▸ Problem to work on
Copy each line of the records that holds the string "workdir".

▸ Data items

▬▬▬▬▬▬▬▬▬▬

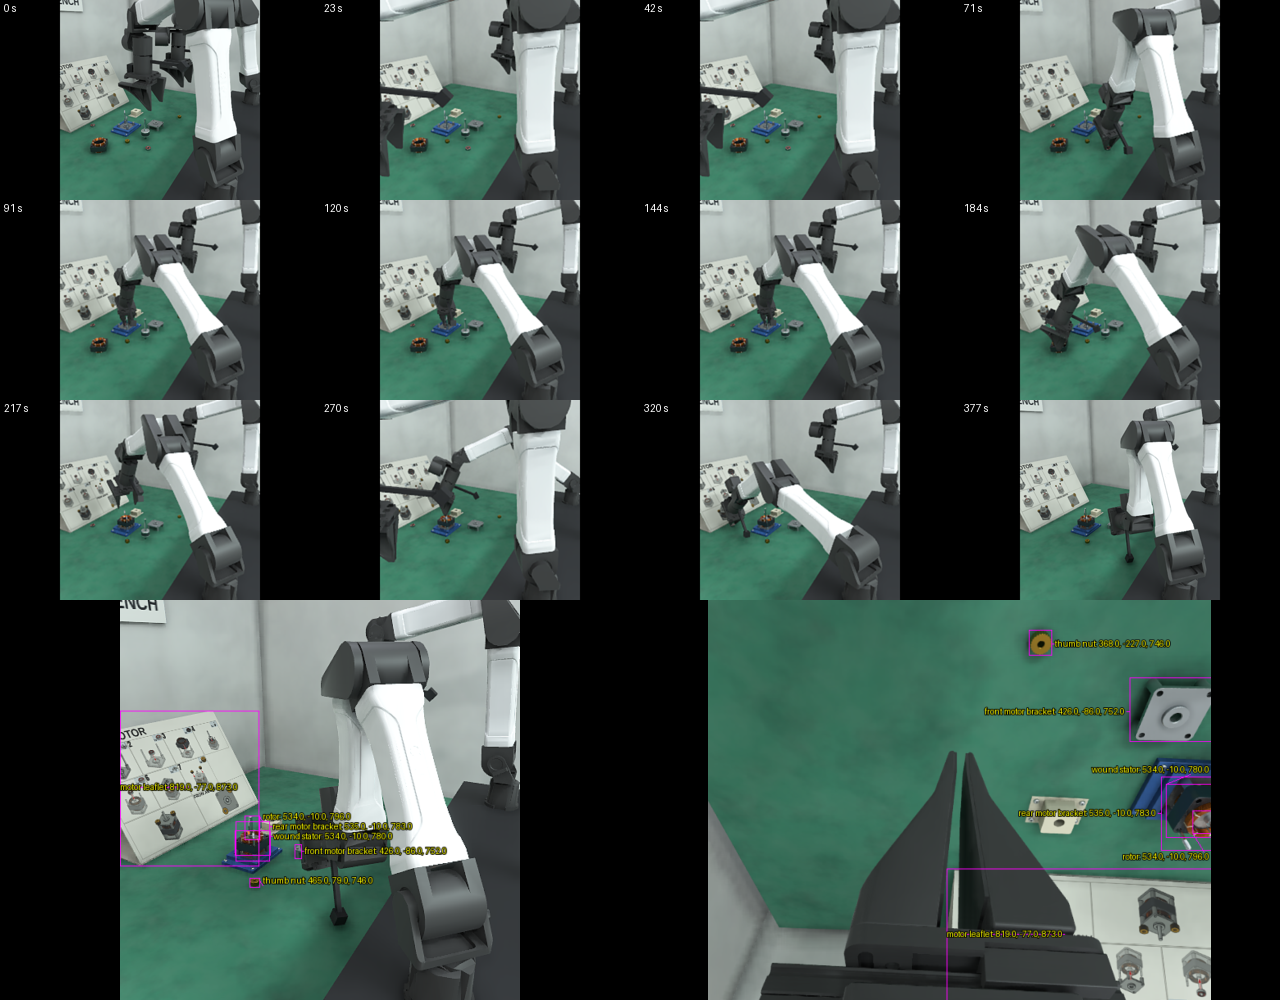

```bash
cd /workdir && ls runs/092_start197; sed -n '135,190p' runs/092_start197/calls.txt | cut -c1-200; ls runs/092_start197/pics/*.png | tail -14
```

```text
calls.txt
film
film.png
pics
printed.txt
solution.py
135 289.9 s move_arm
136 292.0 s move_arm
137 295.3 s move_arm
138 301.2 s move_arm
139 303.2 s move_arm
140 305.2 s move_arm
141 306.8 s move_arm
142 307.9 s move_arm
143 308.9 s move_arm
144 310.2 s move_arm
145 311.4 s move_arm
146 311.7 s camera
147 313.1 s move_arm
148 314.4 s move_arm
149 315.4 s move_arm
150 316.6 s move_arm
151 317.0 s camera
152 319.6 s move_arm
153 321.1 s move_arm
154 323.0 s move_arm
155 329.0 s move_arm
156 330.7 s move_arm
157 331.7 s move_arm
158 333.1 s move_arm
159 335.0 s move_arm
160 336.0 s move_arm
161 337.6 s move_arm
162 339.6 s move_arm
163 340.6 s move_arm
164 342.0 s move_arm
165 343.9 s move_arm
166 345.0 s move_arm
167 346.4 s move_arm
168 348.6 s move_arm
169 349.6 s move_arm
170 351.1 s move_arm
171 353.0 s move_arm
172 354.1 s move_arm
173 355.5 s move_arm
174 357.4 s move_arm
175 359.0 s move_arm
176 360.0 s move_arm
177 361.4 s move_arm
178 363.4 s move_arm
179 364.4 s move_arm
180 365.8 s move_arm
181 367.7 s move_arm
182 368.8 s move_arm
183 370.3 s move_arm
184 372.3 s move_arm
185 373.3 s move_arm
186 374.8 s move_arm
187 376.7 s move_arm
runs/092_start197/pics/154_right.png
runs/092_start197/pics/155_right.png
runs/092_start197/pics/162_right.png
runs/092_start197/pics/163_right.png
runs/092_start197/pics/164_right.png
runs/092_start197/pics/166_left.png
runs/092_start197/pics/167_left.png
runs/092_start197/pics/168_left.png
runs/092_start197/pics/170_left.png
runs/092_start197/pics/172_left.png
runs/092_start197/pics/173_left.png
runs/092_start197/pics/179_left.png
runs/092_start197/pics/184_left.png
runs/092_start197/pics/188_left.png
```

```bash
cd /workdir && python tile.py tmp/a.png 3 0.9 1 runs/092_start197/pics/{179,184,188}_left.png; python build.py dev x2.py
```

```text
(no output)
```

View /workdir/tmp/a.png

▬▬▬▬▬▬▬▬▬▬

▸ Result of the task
cd /workdir && ls runs/092_start197; sed -n '135,190p' runs/092_start197/calls.txt | cut -c1-200; ls runs/092_start197/pics/*.png | tail -14
cd /workdir && python tile.py tmp/a.png 3 0.9 1 runs/092_start197/pics/{179,184,188}_left.png; python build.py dev x2.py
View /workdir/tmp/a.png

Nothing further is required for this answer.